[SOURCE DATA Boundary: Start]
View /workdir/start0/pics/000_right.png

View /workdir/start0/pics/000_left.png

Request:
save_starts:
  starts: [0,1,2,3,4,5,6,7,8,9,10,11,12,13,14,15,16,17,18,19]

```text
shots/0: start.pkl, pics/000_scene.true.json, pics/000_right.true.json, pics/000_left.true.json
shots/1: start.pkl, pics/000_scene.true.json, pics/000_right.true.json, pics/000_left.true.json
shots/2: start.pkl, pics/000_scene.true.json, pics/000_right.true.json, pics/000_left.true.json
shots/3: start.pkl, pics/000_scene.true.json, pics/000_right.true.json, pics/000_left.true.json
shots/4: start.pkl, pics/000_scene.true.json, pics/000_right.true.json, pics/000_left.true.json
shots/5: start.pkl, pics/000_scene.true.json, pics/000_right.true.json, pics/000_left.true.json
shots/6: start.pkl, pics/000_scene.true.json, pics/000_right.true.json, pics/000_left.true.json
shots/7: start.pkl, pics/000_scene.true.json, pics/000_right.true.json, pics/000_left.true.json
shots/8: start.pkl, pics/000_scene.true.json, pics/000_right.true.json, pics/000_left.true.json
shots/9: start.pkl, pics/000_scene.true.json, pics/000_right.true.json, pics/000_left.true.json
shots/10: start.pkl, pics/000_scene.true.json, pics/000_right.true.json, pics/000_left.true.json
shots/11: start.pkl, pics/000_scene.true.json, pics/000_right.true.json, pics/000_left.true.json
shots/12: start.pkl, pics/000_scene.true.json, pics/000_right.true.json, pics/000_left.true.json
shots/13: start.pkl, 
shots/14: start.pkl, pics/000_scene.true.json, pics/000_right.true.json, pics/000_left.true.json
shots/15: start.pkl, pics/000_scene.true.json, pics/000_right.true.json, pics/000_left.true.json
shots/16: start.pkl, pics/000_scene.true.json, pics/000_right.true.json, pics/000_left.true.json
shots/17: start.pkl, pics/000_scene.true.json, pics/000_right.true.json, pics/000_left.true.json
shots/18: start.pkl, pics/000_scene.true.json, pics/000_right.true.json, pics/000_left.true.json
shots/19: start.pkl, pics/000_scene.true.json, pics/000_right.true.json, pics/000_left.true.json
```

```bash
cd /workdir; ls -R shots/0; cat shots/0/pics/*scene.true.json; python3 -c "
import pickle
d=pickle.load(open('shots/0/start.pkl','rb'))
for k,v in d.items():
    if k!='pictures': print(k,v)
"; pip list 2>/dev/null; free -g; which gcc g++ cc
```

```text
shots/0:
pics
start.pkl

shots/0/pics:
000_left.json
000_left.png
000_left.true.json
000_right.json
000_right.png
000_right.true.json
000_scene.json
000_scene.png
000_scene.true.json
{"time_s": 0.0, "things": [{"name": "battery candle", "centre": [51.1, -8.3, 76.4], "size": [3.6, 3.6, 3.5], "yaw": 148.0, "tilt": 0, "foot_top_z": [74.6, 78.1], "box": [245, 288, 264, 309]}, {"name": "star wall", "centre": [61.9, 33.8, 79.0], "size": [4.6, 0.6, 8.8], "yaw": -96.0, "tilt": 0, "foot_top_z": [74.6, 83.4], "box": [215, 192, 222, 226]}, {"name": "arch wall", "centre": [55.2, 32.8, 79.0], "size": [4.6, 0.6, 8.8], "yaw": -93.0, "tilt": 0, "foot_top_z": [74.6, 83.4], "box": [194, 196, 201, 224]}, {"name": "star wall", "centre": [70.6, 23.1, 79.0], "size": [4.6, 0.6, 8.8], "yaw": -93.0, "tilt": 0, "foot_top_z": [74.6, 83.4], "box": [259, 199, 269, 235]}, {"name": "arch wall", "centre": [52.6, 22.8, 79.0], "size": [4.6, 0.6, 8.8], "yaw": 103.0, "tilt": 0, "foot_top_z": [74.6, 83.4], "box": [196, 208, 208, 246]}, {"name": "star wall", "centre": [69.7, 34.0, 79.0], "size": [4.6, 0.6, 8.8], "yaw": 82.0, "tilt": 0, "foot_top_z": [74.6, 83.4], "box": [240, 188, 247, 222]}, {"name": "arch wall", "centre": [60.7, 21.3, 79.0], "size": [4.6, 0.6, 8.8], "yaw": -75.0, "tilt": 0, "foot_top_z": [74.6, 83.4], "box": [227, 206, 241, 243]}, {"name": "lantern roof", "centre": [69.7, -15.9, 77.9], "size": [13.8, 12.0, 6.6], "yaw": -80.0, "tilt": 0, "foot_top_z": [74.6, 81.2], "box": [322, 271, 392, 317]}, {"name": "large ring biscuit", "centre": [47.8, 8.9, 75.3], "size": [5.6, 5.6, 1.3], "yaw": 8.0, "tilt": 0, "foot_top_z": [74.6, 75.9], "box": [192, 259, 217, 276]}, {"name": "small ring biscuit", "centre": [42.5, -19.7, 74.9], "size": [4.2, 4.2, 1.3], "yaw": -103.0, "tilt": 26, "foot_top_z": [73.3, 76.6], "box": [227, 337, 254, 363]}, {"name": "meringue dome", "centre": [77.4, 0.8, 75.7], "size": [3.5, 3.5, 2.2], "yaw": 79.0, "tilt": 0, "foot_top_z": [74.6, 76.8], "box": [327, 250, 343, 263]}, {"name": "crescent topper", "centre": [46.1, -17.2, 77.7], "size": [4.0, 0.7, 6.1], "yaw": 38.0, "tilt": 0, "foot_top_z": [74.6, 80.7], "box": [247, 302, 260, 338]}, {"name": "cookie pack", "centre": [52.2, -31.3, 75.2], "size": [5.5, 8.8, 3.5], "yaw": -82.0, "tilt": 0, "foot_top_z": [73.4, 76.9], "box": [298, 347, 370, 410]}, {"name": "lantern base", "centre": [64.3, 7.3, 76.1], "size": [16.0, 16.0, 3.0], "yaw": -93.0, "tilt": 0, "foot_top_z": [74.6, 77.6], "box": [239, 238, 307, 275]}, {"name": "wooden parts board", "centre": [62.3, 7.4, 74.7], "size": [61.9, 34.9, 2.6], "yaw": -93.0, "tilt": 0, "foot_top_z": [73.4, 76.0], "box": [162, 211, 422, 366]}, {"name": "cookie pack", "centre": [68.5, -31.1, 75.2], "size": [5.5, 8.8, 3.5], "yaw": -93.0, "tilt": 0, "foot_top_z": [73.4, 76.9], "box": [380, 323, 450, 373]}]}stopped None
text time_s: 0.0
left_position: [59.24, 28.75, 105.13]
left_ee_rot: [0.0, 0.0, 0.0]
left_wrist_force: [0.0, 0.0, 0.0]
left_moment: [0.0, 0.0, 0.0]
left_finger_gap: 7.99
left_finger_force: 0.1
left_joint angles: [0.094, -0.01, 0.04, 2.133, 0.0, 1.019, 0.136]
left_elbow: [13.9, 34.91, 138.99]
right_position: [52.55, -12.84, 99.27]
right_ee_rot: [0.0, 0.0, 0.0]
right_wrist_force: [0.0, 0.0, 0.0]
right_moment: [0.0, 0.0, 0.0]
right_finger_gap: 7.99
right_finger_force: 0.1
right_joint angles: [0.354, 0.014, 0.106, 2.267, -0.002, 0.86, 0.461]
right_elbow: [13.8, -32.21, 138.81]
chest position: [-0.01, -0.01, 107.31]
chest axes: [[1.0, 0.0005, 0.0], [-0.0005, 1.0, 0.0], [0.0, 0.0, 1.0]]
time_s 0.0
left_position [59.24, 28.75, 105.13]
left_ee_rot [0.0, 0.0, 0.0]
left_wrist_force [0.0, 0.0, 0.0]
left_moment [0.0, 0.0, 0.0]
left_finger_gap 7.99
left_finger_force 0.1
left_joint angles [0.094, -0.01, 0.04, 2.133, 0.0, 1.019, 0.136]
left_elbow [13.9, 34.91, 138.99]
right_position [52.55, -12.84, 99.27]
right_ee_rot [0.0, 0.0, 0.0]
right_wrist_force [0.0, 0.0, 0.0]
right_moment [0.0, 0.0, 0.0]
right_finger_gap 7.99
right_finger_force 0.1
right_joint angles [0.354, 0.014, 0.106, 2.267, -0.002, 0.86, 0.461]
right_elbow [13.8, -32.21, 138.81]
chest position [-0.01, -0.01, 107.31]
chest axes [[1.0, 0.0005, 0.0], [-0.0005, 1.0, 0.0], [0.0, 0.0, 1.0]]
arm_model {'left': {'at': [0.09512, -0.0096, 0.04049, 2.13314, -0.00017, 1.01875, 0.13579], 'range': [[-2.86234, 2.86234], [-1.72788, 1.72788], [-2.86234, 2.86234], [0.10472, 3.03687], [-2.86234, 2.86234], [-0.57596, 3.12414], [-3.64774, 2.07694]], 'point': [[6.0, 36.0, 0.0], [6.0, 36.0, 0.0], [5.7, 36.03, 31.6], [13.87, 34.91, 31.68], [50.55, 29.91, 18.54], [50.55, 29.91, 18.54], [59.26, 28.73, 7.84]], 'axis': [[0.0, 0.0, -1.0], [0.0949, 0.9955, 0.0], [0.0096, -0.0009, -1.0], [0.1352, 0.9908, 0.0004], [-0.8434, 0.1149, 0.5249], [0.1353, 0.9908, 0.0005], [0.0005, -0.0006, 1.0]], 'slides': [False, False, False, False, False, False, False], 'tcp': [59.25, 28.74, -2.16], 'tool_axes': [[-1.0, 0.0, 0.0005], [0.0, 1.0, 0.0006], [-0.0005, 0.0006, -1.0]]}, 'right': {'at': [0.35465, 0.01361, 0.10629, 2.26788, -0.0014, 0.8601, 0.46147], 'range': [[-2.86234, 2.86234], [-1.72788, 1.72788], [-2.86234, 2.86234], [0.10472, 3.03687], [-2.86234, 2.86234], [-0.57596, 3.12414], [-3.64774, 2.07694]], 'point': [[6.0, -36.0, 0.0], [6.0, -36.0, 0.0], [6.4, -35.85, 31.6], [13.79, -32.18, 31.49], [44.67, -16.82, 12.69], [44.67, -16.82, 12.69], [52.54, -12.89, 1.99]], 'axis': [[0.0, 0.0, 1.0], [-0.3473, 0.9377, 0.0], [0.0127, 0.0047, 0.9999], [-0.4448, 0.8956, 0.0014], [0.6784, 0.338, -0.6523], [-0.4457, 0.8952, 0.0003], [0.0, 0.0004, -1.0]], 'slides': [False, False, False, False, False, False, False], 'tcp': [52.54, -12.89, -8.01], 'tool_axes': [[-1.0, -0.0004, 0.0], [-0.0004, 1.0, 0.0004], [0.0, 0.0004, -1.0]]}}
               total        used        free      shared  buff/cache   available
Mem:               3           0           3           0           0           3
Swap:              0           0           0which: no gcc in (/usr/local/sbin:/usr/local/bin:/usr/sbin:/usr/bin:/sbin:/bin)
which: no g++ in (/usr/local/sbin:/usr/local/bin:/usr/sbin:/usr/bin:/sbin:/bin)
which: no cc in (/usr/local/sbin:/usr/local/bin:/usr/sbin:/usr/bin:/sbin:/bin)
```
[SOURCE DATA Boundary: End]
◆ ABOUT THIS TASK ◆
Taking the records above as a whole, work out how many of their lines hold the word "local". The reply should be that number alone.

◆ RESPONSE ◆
3